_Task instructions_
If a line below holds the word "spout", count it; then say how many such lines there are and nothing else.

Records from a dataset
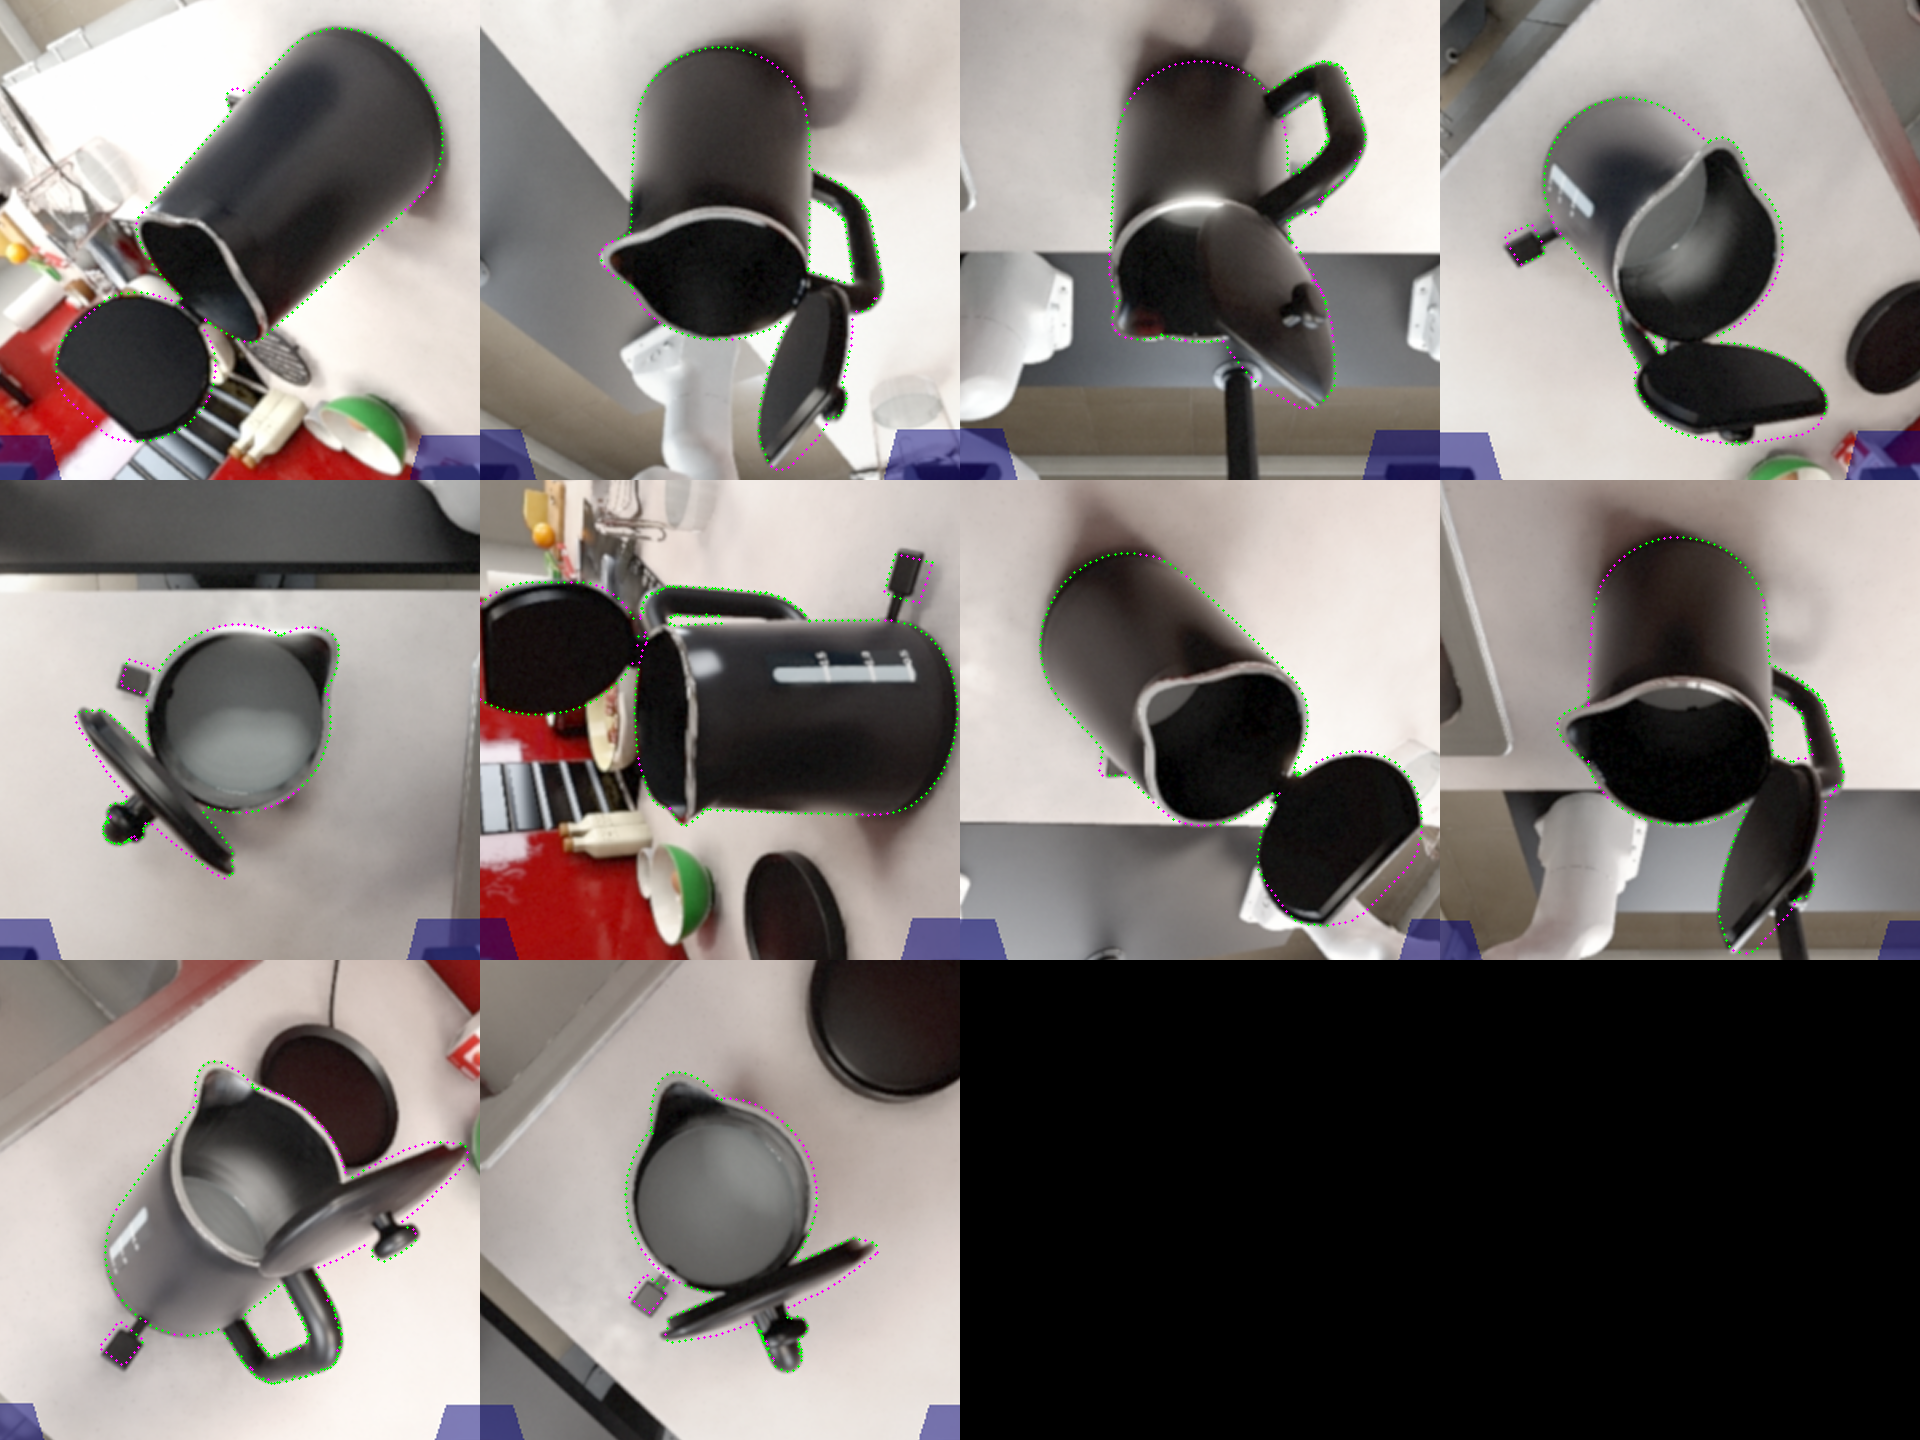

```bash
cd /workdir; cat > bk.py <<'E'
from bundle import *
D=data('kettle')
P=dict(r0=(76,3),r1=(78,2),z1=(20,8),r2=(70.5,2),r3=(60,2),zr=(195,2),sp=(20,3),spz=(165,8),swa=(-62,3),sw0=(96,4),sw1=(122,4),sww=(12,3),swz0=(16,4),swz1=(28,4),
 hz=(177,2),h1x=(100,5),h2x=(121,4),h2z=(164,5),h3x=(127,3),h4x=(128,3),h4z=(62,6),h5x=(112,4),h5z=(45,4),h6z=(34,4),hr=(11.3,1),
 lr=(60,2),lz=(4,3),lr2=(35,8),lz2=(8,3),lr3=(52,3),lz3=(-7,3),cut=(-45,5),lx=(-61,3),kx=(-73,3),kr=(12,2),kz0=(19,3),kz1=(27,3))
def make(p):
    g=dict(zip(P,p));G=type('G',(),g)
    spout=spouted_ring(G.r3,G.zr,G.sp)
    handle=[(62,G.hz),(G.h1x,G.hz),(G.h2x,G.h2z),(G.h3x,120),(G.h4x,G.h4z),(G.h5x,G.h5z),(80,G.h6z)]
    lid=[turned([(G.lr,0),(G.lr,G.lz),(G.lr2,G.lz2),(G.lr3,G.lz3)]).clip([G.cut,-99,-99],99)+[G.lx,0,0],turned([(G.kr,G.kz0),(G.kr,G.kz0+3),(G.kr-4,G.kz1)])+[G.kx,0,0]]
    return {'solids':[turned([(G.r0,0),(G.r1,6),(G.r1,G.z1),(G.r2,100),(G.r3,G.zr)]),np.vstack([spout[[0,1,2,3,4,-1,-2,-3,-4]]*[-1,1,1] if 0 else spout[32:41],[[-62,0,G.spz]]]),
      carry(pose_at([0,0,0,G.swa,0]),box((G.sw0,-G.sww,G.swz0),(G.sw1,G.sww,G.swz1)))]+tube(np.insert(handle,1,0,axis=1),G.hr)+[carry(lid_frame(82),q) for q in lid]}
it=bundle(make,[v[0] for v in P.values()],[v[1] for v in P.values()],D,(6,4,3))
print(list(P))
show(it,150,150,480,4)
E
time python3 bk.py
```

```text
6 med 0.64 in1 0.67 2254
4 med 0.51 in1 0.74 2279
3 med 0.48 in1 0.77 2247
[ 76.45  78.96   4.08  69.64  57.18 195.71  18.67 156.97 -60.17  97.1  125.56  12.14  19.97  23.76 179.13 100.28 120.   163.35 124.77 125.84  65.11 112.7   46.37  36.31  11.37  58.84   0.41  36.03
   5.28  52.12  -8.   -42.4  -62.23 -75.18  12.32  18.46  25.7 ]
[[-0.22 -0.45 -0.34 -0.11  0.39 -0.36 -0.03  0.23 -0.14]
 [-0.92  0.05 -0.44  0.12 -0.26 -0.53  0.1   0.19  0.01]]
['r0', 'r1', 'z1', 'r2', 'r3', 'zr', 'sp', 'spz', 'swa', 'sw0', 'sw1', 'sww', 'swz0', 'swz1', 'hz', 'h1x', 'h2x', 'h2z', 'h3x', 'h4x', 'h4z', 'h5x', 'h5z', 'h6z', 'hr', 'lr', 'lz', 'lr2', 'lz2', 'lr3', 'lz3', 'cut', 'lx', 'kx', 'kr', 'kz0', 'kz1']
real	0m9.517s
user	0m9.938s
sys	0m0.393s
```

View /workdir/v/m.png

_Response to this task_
2